Friday, October 11, 2024

“James and the Giant Peach”, by Roald Dahl, illustrated by Nancy Erholm Burkert

 

160 pages, Alfred A Knopf, ISBN-13: 978-0-394-91282-0

Sooooo…I should be honest and say I have not, in fact, read James and the Giant Peach by Roald Dahl; it was, rather, read to me in the 4th Grade by Mrs. Roberts. But I figure that counts. Anyway…Dahl’s modern-day children’s classic is as eccentrically English as one could hope for, as you’ll see (*ahem*):

James Henry Trotter is a boy who lives happily with his parents in a house by the sea – until, that is, a carnivorous rhinoceros escapes from the zoo and eats his parents when he is 4-years-old (I know, right? Imagine hearing that shit when you’re only ten). James goes off to live with his aunts, the tall, thin and cruel Spiker and the short, fat and greedy Sponge, who, instead of caring for him, treat him with utter contempt, feed him improperly and force him to sleep on bare floorboards (could Dahl have made a more awful experience for his protagonist?). When he is seven, James meets a mysterious man who gives him a bag of magical crystals, instructing James to use them in a potion that would change his life for the better (I guess Dahl doesn’t know enough not to talk to strangers). However, on the way home he trips and spills the crystals, whence they dig themselves underground. This causes the nearby peach tree to produce a single peach which soon grows to the size of a house, and from there…

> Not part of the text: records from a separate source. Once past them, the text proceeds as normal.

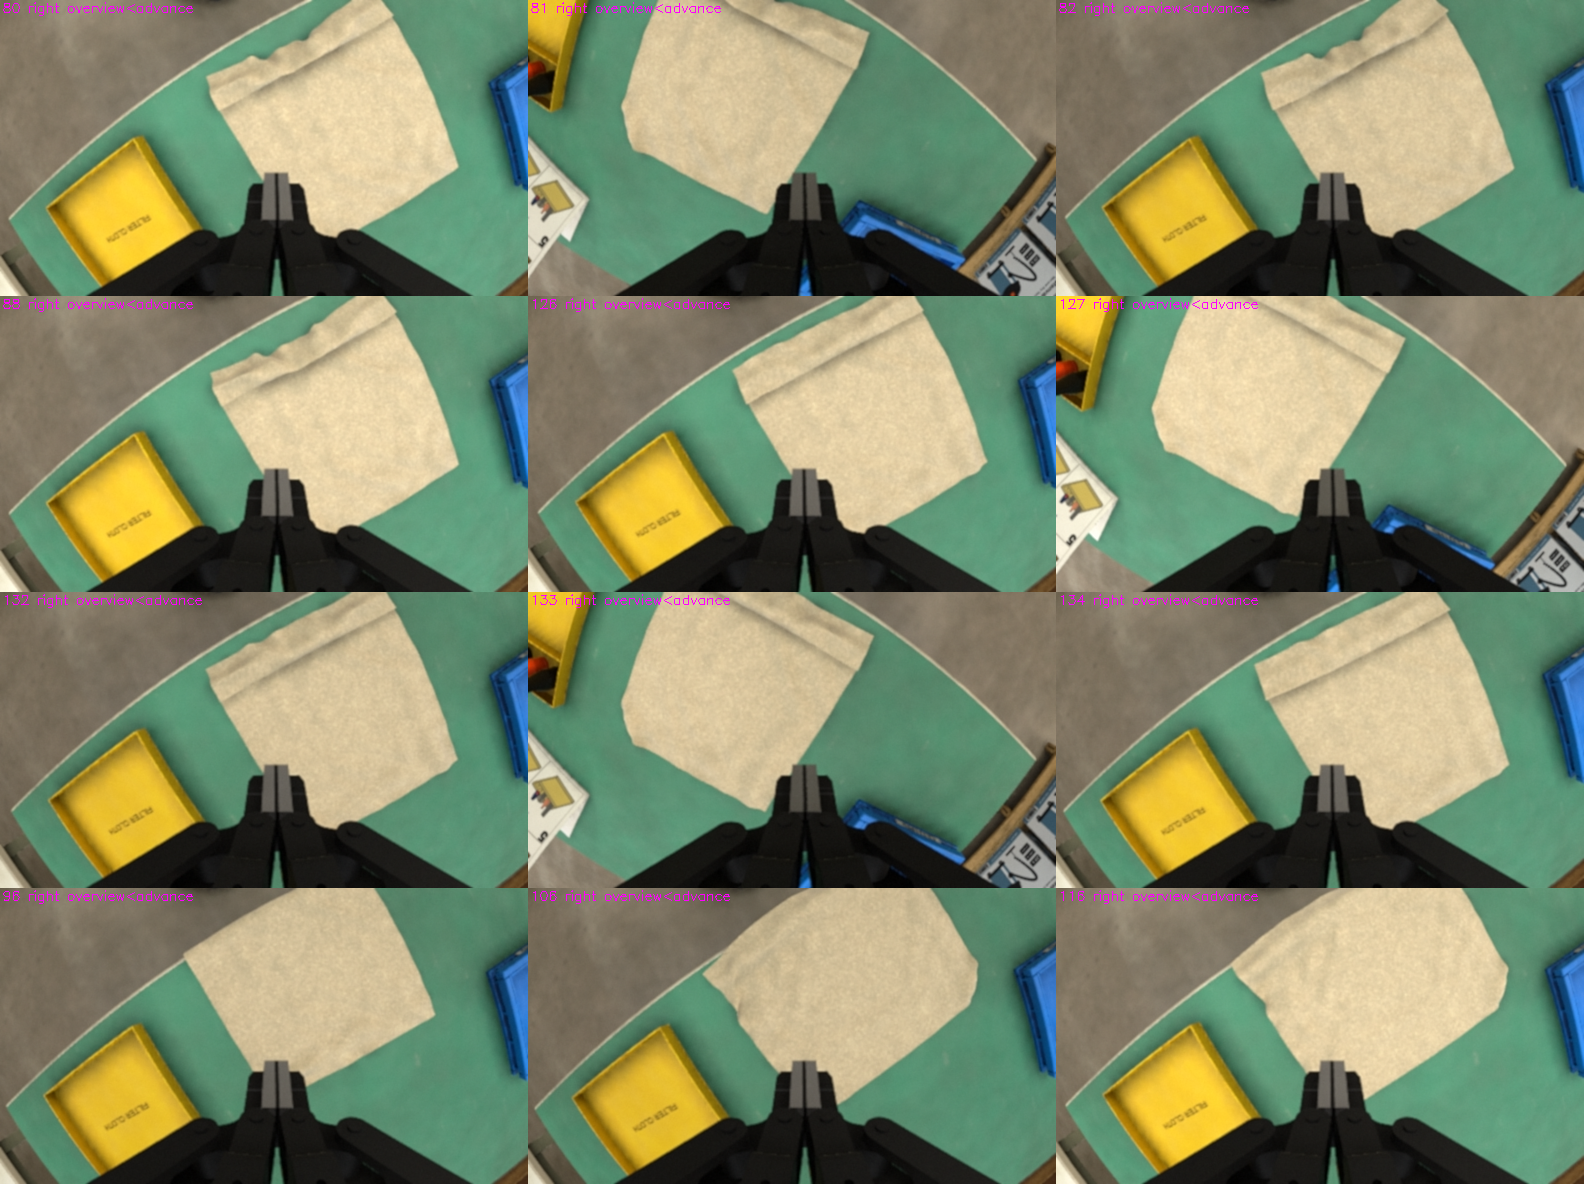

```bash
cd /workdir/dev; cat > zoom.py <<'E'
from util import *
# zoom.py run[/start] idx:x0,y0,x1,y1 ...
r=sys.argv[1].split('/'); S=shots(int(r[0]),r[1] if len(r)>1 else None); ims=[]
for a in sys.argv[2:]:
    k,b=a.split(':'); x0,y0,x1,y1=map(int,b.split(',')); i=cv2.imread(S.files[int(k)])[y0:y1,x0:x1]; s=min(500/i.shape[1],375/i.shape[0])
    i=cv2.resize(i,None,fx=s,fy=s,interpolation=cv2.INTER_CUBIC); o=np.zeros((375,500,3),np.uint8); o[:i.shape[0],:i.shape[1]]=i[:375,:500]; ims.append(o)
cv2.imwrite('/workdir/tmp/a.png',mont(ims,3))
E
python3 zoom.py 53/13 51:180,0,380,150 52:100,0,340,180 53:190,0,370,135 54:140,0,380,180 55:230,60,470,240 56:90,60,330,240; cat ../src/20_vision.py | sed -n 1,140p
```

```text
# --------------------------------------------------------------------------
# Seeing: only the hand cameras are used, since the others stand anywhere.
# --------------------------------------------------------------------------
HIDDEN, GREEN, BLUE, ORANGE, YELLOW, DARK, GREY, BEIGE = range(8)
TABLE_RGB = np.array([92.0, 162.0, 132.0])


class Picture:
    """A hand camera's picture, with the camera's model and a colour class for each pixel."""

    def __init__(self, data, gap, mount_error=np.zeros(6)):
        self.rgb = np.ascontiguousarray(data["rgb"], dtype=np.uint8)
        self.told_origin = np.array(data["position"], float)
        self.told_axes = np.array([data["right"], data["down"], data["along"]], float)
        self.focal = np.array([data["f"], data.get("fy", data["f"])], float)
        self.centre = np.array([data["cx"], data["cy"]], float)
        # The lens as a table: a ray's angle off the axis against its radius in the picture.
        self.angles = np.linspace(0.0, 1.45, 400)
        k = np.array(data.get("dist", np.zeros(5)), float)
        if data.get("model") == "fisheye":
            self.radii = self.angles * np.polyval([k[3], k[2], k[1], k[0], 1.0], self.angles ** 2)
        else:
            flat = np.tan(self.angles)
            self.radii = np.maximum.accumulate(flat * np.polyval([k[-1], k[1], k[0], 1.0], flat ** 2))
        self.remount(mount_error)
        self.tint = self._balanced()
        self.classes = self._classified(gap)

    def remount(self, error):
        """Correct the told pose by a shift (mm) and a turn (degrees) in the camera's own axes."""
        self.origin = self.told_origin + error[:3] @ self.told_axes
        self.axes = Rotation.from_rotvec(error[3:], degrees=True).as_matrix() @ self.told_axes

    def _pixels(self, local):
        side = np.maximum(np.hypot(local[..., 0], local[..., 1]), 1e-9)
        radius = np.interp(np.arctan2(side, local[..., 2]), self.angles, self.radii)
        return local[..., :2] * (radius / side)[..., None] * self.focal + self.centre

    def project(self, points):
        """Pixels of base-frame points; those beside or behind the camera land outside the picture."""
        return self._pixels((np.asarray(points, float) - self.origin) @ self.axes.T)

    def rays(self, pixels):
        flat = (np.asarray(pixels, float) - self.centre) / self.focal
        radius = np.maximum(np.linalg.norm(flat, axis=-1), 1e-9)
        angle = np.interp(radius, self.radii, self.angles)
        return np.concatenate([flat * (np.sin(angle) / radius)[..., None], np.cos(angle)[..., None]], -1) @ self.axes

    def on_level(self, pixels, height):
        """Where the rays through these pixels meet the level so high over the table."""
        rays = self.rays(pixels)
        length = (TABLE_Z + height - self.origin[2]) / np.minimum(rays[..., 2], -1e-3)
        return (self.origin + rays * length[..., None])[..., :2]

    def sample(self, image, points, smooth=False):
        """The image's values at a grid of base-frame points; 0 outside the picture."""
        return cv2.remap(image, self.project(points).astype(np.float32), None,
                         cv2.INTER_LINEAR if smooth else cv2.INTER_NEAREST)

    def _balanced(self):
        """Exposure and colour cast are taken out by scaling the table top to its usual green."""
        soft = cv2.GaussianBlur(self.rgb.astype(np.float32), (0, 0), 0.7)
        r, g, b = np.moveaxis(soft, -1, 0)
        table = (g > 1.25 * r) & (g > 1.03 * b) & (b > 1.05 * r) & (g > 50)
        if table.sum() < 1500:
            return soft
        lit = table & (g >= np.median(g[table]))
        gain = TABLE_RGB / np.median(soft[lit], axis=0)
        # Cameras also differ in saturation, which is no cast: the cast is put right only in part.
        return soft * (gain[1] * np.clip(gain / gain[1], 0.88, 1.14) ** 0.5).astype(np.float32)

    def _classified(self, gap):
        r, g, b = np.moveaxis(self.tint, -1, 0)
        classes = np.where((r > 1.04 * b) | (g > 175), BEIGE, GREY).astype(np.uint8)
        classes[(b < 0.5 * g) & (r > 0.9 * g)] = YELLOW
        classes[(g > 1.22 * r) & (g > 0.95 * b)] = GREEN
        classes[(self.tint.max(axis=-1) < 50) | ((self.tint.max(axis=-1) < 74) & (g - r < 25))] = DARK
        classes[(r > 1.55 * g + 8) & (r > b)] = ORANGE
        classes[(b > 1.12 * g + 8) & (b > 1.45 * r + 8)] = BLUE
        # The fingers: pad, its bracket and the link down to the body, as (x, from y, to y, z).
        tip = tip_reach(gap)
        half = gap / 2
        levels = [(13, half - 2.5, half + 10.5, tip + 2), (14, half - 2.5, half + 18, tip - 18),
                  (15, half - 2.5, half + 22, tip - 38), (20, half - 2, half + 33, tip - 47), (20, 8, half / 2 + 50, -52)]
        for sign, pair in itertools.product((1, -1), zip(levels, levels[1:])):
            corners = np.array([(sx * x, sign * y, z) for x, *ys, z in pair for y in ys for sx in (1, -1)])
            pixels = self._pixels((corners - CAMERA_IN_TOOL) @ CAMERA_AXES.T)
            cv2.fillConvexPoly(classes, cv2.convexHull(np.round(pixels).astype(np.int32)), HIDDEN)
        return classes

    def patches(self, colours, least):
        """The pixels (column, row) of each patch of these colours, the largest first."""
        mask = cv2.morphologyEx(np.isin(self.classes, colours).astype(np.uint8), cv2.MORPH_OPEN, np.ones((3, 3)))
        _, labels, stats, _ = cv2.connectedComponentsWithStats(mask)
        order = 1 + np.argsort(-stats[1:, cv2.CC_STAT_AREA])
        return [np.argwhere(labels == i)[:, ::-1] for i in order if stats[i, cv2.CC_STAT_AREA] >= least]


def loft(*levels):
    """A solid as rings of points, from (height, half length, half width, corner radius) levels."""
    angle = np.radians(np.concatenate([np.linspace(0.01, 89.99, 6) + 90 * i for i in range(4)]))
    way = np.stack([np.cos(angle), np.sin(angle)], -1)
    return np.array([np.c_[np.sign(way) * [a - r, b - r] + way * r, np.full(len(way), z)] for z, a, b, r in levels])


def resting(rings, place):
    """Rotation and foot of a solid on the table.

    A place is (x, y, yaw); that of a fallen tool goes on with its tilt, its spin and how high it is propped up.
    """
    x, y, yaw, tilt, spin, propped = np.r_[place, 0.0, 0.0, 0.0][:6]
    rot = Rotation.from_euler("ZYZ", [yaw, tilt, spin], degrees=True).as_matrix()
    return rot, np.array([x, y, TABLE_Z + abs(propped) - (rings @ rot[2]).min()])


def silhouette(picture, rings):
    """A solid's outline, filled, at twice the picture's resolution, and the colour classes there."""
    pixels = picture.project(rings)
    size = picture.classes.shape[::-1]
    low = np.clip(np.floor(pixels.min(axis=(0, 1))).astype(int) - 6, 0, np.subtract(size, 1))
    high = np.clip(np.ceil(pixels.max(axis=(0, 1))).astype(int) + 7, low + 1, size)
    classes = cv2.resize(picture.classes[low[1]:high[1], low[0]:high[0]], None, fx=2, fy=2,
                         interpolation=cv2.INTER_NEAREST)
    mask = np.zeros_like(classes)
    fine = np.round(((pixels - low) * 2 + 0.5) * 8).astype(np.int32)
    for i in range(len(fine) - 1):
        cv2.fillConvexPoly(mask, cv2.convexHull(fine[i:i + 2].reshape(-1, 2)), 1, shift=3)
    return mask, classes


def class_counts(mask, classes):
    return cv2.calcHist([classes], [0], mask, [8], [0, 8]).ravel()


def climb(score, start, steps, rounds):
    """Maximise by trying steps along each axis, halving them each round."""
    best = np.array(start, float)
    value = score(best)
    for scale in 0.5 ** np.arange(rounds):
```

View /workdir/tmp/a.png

Well, you really should read the book yourself. As for me, when Mrs. Roberts read this to my class I think we all thought that it was bonkers…but in a good way. Giant peach? Talking insects? Peregrination via Prunus persica? It’s all good, man. The outrageousness of it all just seemed – I dunno, normal. I’m sure there were subtle insights and hidden meanings to a lot of what Dahl wrote, but I’ll be damned if I could discern them when I was 10 – or 50. What I recall was a jolly good time in which we followed the travels and travails of a boy the same age as us as he escaped a dire homelife to seek adventure with a supporting cast the likes of which we had never even dreamed of. And it worked; don’t know why it worked, but it did. And perhaps, just perhaps, this mad work of English whimsey awoke something within that allowed me to open up and see the world differently, a world in which a giant peach and insect friends was not mad but rather all too rational and, even, desirable.

Or maybe giant peaches populated by large, sentient insects was just cool.